でも、そういう心配をするのは、ほんの少しの間だけだ。美雪がメイクと衣装でカラーに変身すると、以降は完全に忘れ去られてしまう。
そこを積極的に活用する気が無いのなら、最初から「スクリーンを飛び出したらカラーになっている」という形にでもすればいいのだ。美雪が白黒で牧野の前に現れた時に余計な違和感が強く、デメリットしか無いんだし。
それと引き換えにして、映画を面白くするための要素として活用しなきゃワリに合わないぞ。
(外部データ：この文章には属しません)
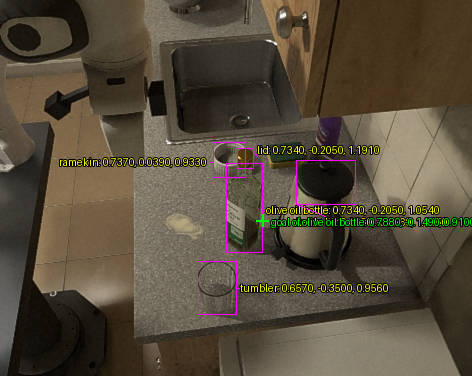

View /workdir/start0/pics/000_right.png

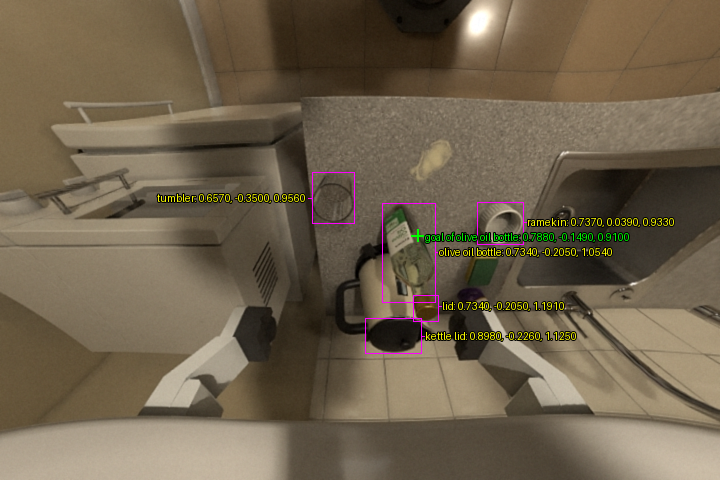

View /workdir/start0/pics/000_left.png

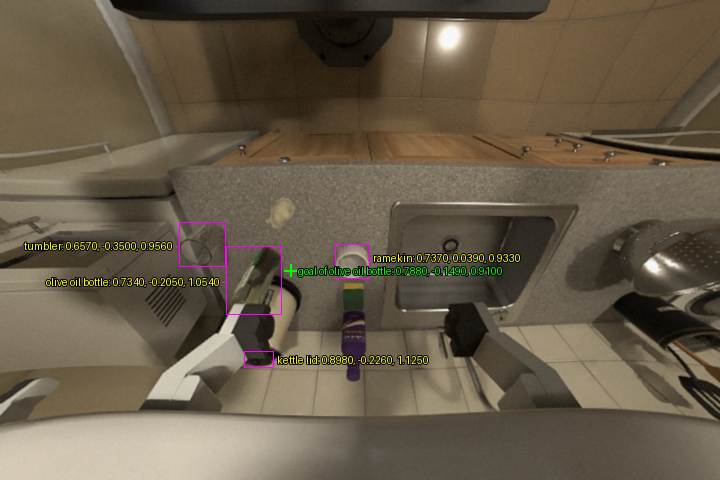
美雪が牧野に「誰かに触れられると消える」と打ち明けるシーンがあるが、「後藤や監督が触ろうとすると美雪は殴り倒す」という描写で伏線はあってあるものの、まるで腑に落ちない。なぜなら、美雪は「触れられると消える」と分かった上で、スクリーンから飛び出したという設定だからだ。
そんなルールを、スクリーンの中にいる彼女がどうやって知ったのか。
また、それでも外へ出て来た理由について彼女は「牧野に会いたかったから」と話すけど、これも全く心に響かない。むしろ、「そんなことで牧野を特別扱いするのか」と言いたくなる。かつて何度も映画を見に行っていた熱烈なファンもいただろうし、フィルムを購入した収集家だって熱烈なファンかもしれないでしょ。
そりゃあ、「主人公にとって都合の良すぎるヒロイン」が登場する作品なんて山ほどあるけど、この映画ではそこを無視できないのよね。
それはたぶん、他のトコの質が低いから、そういう部分も気になっちゃうんだろう。

終盤、美雪はフィルムの中に戻らず、ずっと牧野と一緒に暮らし続けていたことが判明する(病院で孫と思われていたのが彼女)。
牧野の「例え触れられなくても一緒にいたい」という要望を、美雪が受け入れたのだ。
でも牧野はどんどん年を取り、美雪は全く変わらないまま。他にも色々と大変なことがあるだろうし、それをハッピーエンドとして素直に受け入れることは難しい。
『ローマの休日』みたいに、ヒロインを元の世界へ戻らせちゃって良かったんじゃないかと思うんだけどねえ。

美雪が元の世界に戻らないってことは、1本の映画が台無しになっちゃうってことになるんだよね。
それは日本で1本しか現存していないわけだから、もう誰も完全な状態での『お転婆姫と三獣士』を見ることは出来なくなるのだ。牧野は映画に携わる人間なのに、それを良しとしちゃったわけだ。
「映画よりも惚れた女を選んだ」ってのを、美しい恋物語として解釈することも出来なくはないよ。
だけど、そこも含めて、この作品に「映画への愛」が全く感じられないことが、ものすごく引っ掛かってしまうんだよねえ。